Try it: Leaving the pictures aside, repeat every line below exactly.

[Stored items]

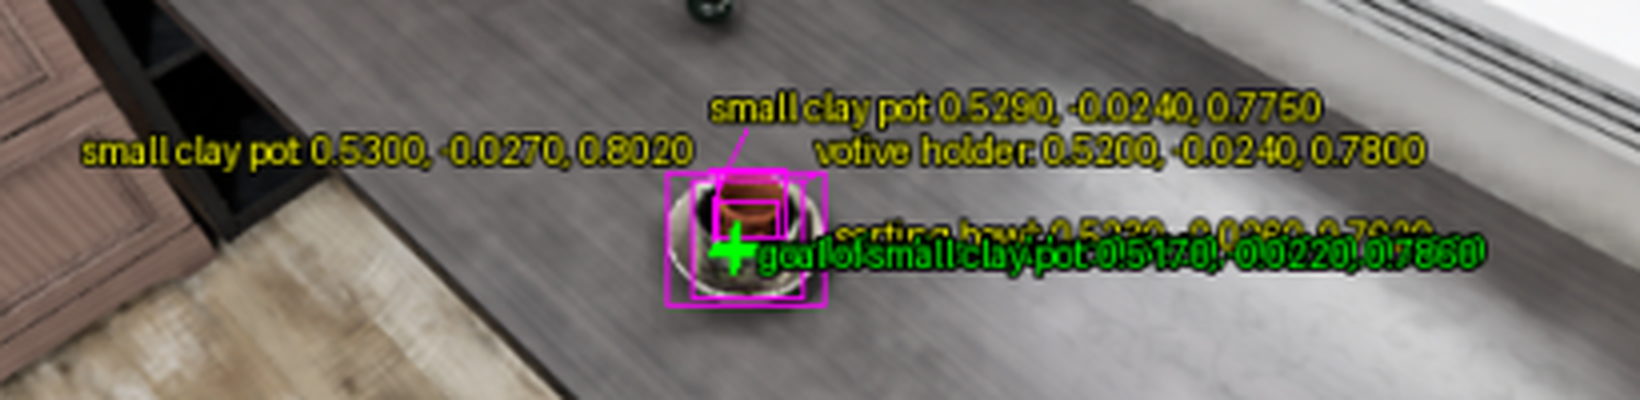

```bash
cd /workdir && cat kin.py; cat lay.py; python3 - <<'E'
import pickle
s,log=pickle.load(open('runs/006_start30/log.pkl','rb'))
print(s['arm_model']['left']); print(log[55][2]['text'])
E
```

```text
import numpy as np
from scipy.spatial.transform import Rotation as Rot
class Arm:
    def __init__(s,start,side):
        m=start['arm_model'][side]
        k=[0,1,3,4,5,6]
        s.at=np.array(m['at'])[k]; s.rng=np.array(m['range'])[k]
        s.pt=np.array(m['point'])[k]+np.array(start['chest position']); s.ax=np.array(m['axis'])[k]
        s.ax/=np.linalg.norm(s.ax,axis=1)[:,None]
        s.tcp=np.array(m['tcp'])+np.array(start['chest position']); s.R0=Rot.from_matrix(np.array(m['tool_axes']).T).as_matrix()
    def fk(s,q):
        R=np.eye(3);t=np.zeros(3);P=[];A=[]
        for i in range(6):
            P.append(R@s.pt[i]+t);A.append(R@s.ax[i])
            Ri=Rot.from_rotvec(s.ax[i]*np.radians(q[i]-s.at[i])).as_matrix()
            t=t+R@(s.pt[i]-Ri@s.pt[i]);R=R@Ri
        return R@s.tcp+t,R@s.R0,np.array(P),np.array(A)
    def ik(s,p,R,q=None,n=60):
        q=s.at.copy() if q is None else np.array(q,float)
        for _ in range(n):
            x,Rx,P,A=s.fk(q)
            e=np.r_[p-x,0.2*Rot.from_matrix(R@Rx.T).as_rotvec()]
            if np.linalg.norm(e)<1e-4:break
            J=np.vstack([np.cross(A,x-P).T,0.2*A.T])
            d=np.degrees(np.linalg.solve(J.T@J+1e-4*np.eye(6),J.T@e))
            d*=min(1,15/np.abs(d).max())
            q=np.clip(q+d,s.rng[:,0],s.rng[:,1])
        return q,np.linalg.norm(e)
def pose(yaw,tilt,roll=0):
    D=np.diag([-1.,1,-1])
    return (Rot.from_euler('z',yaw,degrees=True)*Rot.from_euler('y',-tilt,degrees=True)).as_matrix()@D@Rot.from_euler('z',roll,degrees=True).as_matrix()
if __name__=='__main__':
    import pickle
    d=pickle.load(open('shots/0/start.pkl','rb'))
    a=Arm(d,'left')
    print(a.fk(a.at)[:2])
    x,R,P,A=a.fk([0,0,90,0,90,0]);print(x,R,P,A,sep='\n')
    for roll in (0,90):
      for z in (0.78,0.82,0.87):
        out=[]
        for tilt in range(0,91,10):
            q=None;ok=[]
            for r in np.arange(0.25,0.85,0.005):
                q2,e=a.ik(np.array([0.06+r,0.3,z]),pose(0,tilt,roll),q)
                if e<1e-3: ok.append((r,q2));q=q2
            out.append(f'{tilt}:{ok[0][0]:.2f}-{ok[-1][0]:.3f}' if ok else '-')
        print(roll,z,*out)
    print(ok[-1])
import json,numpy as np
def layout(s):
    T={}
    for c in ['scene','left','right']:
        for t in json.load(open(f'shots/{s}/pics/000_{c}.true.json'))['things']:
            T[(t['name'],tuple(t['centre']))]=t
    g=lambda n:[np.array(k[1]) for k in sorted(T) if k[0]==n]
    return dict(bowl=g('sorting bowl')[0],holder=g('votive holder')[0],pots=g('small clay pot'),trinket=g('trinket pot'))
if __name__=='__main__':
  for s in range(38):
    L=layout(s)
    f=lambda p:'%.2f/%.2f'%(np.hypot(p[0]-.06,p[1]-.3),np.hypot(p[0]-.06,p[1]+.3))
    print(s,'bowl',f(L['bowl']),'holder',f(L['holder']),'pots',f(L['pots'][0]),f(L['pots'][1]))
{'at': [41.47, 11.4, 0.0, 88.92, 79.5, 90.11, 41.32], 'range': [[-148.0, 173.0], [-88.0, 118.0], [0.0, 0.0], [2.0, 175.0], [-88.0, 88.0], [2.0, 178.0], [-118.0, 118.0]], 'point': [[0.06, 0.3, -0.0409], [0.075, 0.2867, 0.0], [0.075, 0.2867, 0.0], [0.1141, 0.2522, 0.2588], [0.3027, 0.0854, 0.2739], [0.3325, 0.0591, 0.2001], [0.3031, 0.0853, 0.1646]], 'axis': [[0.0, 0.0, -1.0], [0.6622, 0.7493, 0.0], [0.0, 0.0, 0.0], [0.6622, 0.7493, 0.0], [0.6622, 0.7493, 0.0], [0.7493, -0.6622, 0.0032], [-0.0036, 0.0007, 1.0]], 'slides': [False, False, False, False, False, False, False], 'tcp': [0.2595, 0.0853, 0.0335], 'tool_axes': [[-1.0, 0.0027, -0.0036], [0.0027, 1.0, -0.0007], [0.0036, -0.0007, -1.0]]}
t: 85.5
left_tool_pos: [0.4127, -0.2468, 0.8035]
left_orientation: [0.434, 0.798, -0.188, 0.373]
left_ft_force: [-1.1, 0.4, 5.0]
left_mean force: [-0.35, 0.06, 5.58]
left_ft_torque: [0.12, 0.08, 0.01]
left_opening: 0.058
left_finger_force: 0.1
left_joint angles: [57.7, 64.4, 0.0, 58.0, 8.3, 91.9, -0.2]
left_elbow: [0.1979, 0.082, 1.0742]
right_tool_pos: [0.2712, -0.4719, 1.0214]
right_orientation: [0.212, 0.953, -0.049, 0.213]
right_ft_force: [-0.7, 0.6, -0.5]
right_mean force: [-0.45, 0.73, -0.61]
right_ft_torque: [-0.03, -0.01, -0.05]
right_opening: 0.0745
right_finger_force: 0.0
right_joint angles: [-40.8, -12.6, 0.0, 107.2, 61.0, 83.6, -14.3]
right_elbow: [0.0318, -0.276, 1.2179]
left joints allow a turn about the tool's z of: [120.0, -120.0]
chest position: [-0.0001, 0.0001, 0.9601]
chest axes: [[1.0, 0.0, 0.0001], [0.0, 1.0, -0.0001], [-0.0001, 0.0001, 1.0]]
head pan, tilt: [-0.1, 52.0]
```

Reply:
```bash
cd /workdir && cat kin.py; cat lay.py; python3 - <<'E'
import pickle
s,log=pickle.load(open('runs/006_start30/log.pkl','rb'))
print(s['arm_model']['left']); print(log[55][2]['text'])
E
```

```text
import numpy as np
from scipy.spatial.transform import Rotation as Rot
class Arm:
    def __init__(s,start,side):
        m=start['arm_model'][side]
        k=[0,1,3,4,5,6]
        s.at=np.array(m['at'])[k]; s.rng=np.array(m['range'])[k]
        s.pt=np.array(m['point'])[k]+np.array(start['chest position']); s.ax=np.array(m['axis'])[k]
        s.ax/=np.linalg.norm(s.ax,axis=1)[:,None]
        s.tcp=np.array(m['tcp'])+np.array(start['chest position']); s.R0=Rot.from_matrix(np.array(m['tool_axes']).T).as_matrix()
    def fk(s,q):
        R=np.eye(3);t=np.zeros(3);P=[];A=[]
        for i in range(6):
            P.append(R@s.pt[i]+t);A.append(R@s.ax[i])
            Ri=Rot.from_rotvec(s.ax[i]*np.radians(q[i]-s.at[i])).as_matrix()
            t=t+R@(s.pt[i]-Ri@s.pt[i]);R=R@Ri
        return R@s.tcp+t,R@s.R0,np.array(P),np.array(A)
    def ik(s,p,R,q=None,n=60):
        q=s.at.copy() if q is None else np.array(q,float)
        for _ in range(n):
            x,Rx,P,A=s.fk(q)
            e=np.r_[p-x,0.2*Rot.from_matrix(R@Rx.T).as_rotvec()]
            if np.linalg.norm(e)<1e-4:break
            J=np.vstack([np.cross(A,x-P).T,0.2*A.T])
            d=np.degrees(np.linalg.solve(J.T@J+1e-4*np.eye(6),J.T@e))
            d*=min(1,15/np.abs(d).max())
            q=np.clip(q+d,s.rng[:,0],s.rng[:,1])
        return q,np.linalg.norm(e)
def pose(yaw,tilt,roll=0):
    D=np.diag([-1.,1,-1])
    return (Rot.from_euler('z',yaw,degrees=True)*Rot.from_euler('y',-tilt,degrees=True)).as_matrix()@D@Rot.from_euler('z',roll,degrees=True).as_matrix()
if __name__=='__main__':
    import pickle
    d=pickle.load(open('shots/0/start.pkl','rb'))
    a=Arm(d,'left')
    print(a.fk(a.at)[:2])
    x,R,P,A=a.fk([0,0,90,0,90,0]);print(x,R,P,A,sep='\n')
    for roll in (0,90):
      for z in (0.78,0.82,0.87):
        out=[]
        for tilt in range(0,91,10):
            q=None;ok=[]
            for r in np.arange(0.25,0.85,0.005):
                q2,e=a.ik(np.array([0.06+r,0.3,z]),pose(0,tilt,roll),q)
                if e<1e-3: ok.append((r,q2));q=q2
            out.append(f'{tilt}:{ok[0][0]:.2f}-{ok[-1][0]:.3f}' if ok else '-')
        print(roll,z,*out)
    print(ok[-1])
import json,numpy as np
def layout(s):
    T={}
    for c in ['scene','left','right']:
        for t in json.load(open(f'shots/{s}/pics/000_{c}.true.json'))['things']:
            T[(t['name'],tuple(t['centre']))]=t
    g=lambda n:[np.array(k[1]) for k in sorted(T) if k[0]==n]
    return dict(bowl=g('sorting bowl')[0],holder=g('votive holder')[0],pots=g('small clay pot'),trinket=g('trinket pot'))
if __name__=='__main__':
  for s in range(38):
    L=layout(s)
    f=lambda p:'%.2f/%.2f'%(np.hypot(p[0]-.06,p[1]-.3),np.hypot(p[0]-.06,p[1]+.3))
    print(s,'bowl',f(L['bowl']),'holder',f(L['holder']),'pots',f(L['pots'][0]),f(L['pots'][1]))
{'at': [41.47, 11.4, 0.0, 88.92, 79.5, 90.11, 41.32], 'range': [[-148.0, 173.0], [-88.0, 118.0], [0.0, 0.0], [2.0, 175.0], [-88.0, 88.0], [2.0, 178.0], [-118.0, 118.0]], 'point': [[0.06, 0.3, -0.0409], [0.075, 0.2867, 0.0], [0.075, 0.2867, 0.0], [0.1141, 0.2522, 0.2588], [0.3027, 0.0854, 0.2739], [0.3325, 0.0591, 0.2001], [0.3031, 0.0853, 0.1646]], 'axis': [[0.0, 0.0, -1.0], [0.6622, 0.7493, 0.0], [0.0, 0.0, 0.0], [0.6622, 0.7493, 0.0], [0.6622, 0.7493, 0.0], [0.7493, -0.6622, 0.0032], [-0.0036, 0.0007, 1.0]], 'slides': [False, False, False, False, False, False, False], 'tcp': [0.2595, 0.0853, 0.0335], 'tool_axes': [[-1.0, 0.0027, -0.0036], [0.0027, 1.0, -0.0007], [0.0036, -0.0007, -1.0]]}
t: 85.5
left_tool_pos: [0.4127, -0.2468, 0.8035]
left_orientation: [0.434, 0.798, -0.188, 0.373]
left_ft_force: [-1.1, 0.4, 5.0]
left_mean force: [-0.35, 0.06, 5.58]
left_ft_torque: [0.12, 0.08, 0.01]
left_opening: 0.058
left_finger_force: 0.1
left_joint angles: [57.7, 64.4, 0.0, 58.0, 8.3, 91.9, -0.2]
left_elbow: [0.1979, 0.082, 1.0742]
right_tool_pos: [0.2712, -0.4719, 1.0214]
right_orientation: [0.212, 0.953, -0.049, 0.213]
right_ft_force: [-0.7, 0.6, -0.5]
right_mean force: [-0.45, 0.73, -0.61]
right_ft_torque: [-0.03, -0.01, -0.05]
right_opening: 0.0745
right_finger_force: 0.0
right_joint angles: [-40.8, -12.6, 0.0, 107.2, 61.0, 83.6, -14.3]
right_elbow: [0.0318, -0.276, 1.2179]
left joints allow a turn about the tool's z of: [120.0, -120.0]
chest position: [-0.0001, 0.0001, 0.9601]
chest axes: [[1.0, 0.0, 0.0001], [0.0, 1.0, -0.0001], [-0.0001, 0.0001, 1.0]]
head pan, tilt: [-0.1, 52.0]
```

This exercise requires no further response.